This is a list of common problems that cause problems when integrating packages
into the Sortix ports build system. Almost all the issues listed here will tend
to get patched in Sortix as we want good ports, not fragile ports that we would
need all sorts of tricks to work around.
TODO: Potentially merge with cross-compilation-sins as a package-sins guide.
Cross-compilation issues
------------------------
See doc/cross-compilation-sins as well.
Don't be different for the sake of it
-------------------------------------
Pay respect to the traditions unless you are strictly better.
distclean is what goes into a release
-------------------------------------
When finishing it's useful to be able to reset the source tree to the state that
you got it in (i.e. no temporary build files left behind) so you can easily diff
it against the upstream tarball. Packages usually have a makefile target called
distclean that cleans the source directory for distribution, ideal for such
purposes. However, in some packages the distclean target doesn't actually do
that: It occasionally deletes files present in the upstream tarball while
leaving other files behind that wasn't in the upstream tarball. This is pretty
annoying. It makes the Sortix patches for a port harder to read as they are
filled with noise (generated XML files are fun), unless manual care is taken.
The ideal is that you can extract a tarball and run configure, make and finally
make distclean. The source directory should then be equal to what is in the
tarball. Otherwise the actual distribution wasn't actually distribution-clean.

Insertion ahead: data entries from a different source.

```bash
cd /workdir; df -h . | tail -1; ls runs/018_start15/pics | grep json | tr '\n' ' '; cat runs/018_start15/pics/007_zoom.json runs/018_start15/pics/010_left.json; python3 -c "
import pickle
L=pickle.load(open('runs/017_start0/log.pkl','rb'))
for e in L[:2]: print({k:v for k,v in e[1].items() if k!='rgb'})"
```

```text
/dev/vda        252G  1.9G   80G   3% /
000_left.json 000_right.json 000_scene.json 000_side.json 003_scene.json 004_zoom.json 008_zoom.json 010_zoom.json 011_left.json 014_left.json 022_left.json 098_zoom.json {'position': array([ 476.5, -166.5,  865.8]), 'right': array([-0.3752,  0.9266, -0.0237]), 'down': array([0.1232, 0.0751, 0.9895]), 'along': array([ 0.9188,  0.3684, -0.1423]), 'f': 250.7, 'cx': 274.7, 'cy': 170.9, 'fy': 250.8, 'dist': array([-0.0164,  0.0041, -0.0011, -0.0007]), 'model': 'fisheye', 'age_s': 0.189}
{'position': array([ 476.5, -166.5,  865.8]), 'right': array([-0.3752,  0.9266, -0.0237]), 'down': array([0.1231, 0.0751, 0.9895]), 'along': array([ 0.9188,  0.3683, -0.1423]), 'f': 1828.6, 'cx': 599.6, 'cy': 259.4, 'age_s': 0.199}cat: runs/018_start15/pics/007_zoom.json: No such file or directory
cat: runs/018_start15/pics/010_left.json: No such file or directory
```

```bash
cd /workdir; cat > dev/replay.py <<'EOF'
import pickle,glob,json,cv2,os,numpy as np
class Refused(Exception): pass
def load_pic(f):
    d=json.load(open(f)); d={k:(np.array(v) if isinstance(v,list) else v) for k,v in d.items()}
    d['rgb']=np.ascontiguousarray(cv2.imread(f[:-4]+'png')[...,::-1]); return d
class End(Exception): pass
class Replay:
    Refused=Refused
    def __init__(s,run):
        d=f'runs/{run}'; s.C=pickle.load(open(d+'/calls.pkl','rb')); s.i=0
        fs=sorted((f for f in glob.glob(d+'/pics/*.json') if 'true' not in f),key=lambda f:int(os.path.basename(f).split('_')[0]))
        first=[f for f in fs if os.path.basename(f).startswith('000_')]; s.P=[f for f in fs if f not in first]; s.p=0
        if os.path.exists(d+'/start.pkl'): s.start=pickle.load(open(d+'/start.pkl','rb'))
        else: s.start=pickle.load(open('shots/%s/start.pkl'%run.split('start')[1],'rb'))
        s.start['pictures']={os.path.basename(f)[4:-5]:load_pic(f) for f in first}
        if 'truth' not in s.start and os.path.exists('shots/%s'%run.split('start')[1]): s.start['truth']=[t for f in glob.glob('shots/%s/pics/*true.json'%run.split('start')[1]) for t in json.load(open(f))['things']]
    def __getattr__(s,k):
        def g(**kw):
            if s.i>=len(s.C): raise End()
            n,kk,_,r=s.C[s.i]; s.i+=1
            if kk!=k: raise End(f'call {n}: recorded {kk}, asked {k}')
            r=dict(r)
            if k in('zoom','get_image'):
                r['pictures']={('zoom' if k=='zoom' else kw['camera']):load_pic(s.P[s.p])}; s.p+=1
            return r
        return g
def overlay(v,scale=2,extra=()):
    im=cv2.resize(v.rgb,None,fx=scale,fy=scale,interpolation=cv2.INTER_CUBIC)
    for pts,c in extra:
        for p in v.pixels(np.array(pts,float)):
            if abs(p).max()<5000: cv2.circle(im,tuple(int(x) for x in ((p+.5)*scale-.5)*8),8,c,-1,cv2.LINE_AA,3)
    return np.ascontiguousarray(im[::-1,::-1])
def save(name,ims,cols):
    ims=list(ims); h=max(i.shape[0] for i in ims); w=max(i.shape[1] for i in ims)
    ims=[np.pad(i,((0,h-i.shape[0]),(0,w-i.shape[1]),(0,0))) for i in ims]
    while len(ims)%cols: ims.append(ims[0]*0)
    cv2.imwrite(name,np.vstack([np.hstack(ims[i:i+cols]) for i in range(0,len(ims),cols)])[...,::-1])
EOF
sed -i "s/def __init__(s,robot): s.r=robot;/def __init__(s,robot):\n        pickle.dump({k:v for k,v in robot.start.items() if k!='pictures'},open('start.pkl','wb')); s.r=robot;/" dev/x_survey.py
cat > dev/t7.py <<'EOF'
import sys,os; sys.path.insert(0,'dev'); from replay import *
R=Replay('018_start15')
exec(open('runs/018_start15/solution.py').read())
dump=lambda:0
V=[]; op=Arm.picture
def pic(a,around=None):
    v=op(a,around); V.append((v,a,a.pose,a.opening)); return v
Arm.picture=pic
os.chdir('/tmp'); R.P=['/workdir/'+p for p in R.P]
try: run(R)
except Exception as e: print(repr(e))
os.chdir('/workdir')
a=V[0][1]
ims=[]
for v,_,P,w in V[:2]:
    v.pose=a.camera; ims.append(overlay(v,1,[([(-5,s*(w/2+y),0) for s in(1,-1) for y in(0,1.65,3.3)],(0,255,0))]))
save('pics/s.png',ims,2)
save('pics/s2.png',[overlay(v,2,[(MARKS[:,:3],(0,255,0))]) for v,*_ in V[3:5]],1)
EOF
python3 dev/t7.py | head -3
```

Fun examples: Deleting the configure script upon distclean, deleting the license
files upon distclean, calling the target dist-clean instead of distclean.
DESTDIR comes from the environment
----------------------------------
It comes from the environment.
Use setenv instead of putenv
----------------------------
Use the system malloc
Print system types in a portable manner
---------------------------------------
Use the proper casts and large types or Sortix extensions.
64-bit and JIT
--------------
Don't assume that mmap() always returns below 4 GiB and that the distance
between any two memory mappings are always less than 2 GiB. There are no such
guarantees on 64-bit systems, yet many just-in-time virtual machines assumes
this is true and truncate pointers if it is not (leading to obscure crashes).
Don't use seemingly-unused bits in types
----------------------------------------
For instance, on x86-64 the address space is currently actually only 48-bit
and the most significant 16-bits must always equal the 47th bit. Some see this
as 16-bit perfectly usable bits for their own purposes. Don't do this, it's
crazy and you know it. This often comes up in more subtle cases such as telldir
that returns an opaque value that might have any bits set, but usually doesn't,
which looks like bits that can be re-purposed. That is, until the system changes
a bit and the package explodes.
Don't do crazy stuff
--------------------
Just don't.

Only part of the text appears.